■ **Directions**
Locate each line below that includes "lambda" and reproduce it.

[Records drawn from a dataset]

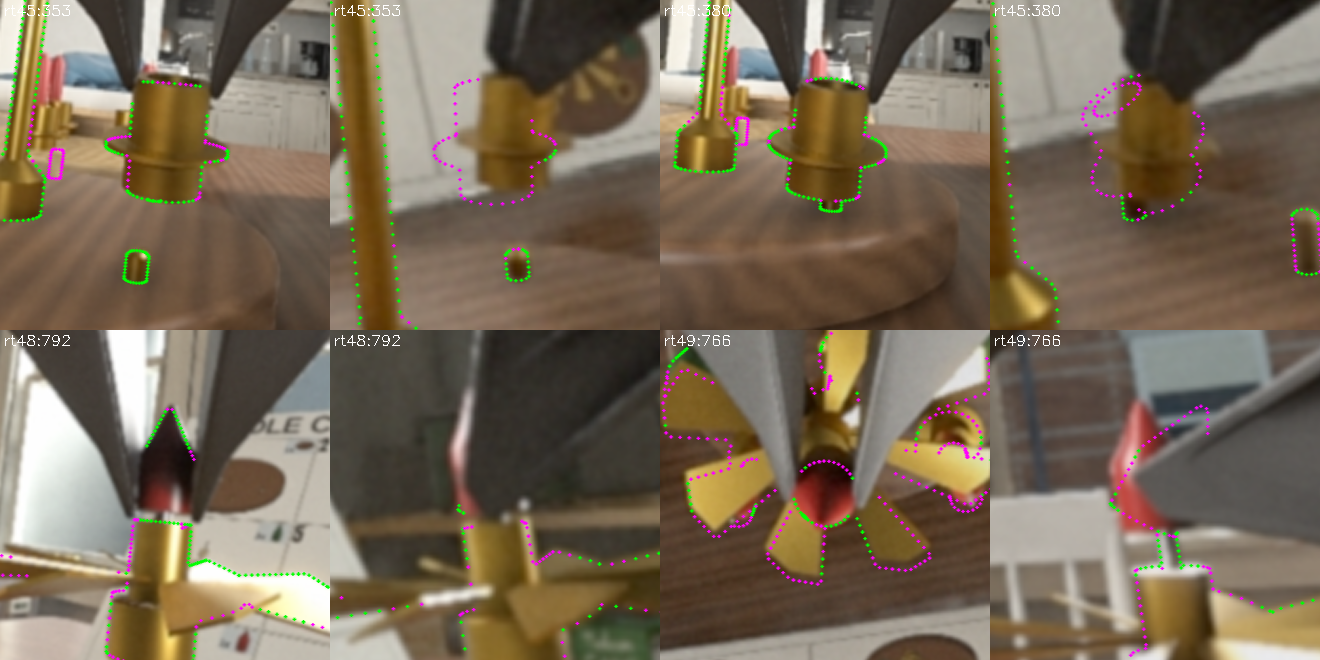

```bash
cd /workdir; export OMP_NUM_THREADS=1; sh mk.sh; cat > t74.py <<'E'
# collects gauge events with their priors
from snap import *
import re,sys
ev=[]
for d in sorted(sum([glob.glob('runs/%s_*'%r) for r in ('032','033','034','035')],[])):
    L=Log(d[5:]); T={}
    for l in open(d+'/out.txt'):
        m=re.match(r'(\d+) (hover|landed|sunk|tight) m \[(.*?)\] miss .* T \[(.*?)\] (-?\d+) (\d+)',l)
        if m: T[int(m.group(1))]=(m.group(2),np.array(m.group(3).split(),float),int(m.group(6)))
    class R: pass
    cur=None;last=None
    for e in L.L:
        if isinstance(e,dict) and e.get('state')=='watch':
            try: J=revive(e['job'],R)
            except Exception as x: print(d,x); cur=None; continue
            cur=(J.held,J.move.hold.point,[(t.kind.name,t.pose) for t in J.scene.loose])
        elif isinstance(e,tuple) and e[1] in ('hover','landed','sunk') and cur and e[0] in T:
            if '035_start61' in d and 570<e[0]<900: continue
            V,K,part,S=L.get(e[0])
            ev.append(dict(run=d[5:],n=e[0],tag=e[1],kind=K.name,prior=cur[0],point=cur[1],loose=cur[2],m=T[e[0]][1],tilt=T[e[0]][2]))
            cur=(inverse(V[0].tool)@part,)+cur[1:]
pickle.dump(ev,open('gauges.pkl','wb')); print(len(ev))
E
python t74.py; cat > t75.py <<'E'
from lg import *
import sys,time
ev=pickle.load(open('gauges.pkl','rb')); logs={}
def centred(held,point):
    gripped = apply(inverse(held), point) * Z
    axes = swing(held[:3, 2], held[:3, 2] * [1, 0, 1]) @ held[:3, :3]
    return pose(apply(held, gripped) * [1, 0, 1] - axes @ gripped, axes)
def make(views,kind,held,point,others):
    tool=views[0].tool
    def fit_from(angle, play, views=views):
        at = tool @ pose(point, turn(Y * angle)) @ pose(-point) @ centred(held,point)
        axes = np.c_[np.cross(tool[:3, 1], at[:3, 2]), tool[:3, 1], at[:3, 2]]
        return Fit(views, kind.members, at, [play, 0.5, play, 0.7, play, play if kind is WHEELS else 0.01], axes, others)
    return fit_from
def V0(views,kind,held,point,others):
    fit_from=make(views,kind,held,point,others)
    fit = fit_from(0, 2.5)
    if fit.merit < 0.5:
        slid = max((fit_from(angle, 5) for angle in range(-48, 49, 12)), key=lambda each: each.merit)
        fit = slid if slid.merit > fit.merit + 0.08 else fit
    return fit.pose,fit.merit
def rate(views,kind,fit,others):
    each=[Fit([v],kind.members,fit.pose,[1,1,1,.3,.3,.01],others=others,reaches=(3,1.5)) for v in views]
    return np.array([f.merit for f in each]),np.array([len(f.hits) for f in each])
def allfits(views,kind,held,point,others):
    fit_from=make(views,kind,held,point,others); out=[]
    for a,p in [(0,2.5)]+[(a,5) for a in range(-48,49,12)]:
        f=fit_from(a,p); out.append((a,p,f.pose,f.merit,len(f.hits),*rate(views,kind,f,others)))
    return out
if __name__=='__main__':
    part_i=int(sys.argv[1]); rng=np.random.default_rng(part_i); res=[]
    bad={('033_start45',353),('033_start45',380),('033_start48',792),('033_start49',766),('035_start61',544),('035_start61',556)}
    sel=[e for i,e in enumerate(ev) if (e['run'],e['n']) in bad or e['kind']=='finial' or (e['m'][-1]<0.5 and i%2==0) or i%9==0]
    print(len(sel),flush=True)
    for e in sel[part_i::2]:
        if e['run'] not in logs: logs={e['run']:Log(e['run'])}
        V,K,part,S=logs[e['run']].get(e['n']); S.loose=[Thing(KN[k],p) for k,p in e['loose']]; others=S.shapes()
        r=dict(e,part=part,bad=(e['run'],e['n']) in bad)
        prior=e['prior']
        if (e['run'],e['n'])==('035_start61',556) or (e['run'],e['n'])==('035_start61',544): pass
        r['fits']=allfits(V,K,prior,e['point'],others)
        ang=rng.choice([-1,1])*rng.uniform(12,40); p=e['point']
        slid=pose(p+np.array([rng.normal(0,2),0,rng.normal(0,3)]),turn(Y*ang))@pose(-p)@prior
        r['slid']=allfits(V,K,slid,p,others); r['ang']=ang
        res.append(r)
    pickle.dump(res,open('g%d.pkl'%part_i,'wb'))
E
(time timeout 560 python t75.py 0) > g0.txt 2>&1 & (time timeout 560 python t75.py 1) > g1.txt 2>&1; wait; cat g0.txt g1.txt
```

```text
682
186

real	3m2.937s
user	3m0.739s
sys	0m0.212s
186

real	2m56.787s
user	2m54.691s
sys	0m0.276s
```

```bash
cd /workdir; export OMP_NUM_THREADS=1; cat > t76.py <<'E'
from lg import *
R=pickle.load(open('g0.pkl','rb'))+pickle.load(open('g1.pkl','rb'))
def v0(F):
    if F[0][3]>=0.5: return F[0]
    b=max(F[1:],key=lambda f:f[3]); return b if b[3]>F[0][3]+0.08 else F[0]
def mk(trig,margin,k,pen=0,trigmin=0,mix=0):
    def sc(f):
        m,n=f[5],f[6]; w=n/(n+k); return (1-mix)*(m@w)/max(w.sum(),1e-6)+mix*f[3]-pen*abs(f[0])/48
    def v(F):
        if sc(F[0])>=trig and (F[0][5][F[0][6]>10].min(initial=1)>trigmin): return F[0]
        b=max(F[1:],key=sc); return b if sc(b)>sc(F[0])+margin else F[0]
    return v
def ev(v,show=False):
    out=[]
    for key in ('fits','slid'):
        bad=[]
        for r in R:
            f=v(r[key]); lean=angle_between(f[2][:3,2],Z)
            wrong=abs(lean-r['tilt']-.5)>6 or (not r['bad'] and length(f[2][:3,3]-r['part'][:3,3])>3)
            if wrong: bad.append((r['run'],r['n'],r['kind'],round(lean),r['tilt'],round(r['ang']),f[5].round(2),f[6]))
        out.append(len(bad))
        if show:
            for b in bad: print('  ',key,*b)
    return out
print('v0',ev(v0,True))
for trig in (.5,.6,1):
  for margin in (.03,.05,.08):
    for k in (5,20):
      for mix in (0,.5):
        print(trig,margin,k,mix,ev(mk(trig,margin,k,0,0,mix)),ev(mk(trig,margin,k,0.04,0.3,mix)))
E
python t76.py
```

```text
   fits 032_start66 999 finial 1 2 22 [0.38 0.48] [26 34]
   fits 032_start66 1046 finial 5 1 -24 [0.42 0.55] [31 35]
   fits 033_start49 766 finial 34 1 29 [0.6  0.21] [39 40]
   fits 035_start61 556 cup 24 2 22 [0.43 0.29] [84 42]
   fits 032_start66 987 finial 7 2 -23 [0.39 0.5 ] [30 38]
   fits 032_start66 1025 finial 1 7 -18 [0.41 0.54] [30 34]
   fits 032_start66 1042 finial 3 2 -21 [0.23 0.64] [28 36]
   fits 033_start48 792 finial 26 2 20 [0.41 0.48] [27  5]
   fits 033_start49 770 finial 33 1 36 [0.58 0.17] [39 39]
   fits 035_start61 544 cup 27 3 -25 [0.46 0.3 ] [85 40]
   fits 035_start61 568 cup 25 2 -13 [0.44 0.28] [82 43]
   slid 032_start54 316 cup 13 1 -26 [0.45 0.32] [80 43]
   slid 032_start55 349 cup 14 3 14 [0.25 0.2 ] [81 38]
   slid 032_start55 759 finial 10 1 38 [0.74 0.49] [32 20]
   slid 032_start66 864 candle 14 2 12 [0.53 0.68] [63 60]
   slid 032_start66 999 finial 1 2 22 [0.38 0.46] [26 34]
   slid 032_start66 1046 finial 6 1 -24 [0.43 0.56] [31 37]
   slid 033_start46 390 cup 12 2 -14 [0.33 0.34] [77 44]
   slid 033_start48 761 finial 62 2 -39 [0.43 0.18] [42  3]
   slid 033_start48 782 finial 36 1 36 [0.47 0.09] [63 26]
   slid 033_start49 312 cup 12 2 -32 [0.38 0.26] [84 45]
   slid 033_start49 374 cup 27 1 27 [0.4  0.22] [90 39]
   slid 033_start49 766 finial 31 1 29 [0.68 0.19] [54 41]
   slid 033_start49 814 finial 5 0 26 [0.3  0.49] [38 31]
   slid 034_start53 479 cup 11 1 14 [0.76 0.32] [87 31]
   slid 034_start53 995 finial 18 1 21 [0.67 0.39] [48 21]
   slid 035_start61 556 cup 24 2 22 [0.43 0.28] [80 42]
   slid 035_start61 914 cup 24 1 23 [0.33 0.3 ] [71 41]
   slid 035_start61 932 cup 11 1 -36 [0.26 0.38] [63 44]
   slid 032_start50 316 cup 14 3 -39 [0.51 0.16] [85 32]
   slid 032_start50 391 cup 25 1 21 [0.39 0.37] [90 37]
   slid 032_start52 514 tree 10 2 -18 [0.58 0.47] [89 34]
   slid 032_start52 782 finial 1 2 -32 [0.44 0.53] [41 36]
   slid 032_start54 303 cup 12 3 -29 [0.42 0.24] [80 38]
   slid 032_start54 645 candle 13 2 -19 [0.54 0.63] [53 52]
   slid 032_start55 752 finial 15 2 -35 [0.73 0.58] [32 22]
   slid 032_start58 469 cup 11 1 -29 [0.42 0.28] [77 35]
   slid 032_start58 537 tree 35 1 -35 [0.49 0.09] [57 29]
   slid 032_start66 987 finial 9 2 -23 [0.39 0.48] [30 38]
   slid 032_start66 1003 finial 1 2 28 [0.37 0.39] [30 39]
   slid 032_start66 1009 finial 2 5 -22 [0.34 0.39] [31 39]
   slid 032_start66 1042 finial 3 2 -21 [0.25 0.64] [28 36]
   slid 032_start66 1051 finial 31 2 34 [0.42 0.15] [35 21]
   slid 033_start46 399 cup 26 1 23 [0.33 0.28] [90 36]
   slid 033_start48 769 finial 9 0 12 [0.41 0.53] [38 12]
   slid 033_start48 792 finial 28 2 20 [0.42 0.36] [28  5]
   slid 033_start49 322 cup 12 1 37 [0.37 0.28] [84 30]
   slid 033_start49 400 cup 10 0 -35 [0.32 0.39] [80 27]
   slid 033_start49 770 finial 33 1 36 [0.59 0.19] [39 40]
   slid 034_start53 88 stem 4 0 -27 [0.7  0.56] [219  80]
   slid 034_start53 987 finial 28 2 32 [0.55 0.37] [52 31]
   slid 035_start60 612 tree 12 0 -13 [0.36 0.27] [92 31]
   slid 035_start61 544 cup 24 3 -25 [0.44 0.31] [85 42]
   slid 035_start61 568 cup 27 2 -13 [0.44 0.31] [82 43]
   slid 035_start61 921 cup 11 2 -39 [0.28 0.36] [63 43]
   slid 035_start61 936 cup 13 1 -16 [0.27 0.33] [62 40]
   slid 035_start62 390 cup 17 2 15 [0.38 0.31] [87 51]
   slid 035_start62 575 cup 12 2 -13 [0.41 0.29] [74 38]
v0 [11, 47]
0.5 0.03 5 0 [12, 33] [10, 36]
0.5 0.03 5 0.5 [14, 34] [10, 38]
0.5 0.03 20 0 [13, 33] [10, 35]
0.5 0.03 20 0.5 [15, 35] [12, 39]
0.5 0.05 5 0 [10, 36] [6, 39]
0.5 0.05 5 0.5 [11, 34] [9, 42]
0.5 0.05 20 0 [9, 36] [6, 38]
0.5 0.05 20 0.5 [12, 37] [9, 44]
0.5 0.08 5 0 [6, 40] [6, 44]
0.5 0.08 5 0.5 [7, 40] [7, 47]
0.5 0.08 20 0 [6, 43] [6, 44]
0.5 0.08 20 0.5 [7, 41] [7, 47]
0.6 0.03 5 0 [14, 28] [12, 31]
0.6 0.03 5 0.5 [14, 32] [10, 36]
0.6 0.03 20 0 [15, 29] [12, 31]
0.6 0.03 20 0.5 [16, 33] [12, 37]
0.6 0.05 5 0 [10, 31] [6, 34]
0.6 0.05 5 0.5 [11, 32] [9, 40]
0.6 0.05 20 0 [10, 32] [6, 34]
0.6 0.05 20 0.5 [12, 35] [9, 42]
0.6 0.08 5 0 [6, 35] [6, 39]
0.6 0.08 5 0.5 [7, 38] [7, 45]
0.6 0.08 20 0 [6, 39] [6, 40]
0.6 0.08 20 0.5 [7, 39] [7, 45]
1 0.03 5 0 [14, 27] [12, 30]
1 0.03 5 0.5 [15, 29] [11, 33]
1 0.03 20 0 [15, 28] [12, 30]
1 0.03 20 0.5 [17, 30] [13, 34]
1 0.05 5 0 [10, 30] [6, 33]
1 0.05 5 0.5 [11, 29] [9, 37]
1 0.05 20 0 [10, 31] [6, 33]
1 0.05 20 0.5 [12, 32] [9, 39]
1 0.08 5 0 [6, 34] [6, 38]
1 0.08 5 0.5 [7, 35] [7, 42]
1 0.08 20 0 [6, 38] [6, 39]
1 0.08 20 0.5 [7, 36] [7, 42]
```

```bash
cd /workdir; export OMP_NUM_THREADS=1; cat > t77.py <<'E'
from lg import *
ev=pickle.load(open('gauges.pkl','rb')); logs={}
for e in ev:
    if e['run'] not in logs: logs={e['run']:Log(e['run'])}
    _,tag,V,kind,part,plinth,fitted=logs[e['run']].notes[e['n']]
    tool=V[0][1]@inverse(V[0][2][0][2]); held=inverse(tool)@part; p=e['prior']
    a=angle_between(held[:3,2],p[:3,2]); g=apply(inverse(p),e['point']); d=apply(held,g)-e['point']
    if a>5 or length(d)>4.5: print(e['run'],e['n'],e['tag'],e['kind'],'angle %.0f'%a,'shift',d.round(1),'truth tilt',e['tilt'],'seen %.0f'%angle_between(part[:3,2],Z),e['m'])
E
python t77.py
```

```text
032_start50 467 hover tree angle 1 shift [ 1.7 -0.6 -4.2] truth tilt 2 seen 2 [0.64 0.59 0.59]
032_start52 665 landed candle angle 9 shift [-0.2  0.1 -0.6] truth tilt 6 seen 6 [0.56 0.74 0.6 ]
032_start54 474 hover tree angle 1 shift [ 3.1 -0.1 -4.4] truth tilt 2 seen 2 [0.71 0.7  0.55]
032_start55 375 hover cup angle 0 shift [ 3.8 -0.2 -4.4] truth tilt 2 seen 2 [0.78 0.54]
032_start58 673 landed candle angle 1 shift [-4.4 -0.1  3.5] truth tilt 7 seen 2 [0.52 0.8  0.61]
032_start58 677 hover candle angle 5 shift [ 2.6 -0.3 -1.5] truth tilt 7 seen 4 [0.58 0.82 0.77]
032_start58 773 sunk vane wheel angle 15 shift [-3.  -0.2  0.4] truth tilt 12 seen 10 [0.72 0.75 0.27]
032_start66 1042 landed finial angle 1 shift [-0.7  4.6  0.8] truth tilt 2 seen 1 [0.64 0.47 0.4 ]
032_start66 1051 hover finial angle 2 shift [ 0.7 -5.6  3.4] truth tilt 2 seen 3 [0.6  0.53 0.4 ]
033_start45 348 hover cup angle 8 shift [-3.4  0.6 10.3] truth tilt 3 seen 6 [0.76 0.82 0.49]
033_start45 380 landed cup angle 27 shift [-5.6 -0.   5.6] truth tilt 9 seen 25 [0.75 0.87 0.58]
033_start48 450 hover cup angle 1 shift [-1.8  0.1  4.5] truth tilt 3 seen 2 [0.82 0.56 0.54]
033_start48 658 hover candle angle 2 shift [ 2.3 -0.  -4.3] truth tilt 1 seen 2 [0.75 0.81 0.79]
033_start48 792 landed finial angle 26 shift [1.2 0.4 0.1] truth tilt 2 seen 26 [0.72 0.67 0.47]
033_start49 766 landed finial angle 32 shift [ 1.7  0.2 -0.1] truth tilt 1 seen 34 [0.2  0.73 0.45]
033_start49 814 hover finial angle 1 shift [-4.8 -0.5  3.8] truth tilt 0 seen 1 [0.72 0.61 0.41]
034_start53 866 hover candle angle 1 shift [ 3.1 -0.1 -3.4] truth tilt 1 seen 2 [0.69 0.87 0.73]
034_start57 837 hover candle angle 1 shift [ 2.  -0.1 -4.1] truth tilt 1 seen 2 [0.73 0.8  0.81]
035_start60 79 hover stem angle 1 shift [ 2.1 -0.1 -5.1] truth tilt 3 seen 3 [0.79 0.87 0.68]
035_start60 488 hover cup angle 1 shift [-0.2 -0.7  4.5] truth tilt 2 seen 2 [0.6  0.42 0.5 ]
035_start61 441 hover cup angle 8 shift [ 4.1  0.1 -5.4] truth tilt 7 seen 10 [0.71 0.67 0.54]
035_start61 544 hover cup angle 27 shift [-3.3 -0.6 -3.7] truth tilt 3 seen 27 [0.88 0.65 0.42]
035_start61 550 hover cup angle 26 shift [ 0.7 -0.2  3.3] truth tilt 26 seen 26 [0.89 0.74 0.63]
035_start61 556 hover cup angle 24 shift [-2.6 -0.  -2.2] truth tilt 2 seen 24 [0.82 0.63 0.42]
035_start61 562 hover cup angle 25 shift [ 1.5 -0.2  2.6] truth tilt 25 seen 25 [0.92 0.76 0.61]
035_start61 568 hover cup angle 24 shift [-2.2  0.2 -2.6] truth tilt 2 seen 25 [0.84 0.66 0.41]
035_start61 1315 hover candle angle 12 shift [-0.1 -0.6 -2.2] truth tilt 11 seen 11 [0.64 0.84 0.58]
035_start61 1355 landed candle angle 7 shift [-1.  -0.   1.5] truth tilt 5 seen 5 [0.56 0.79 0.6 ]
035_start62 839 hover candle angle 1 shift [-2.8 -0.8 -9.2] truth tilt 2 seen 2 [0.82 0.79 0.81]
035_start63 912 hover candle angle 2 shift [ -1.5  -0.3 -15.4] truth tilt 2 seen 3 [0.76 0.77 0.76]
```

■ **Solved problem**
        slid = max((fit_from(angle, 5) for angle in range(-48, 49, 12)), key=lambda each: each.merit)
    b=max(F[1:],key=lambda f:f[3]); return b if b[3]>F[0][3]+0.08 else F[0]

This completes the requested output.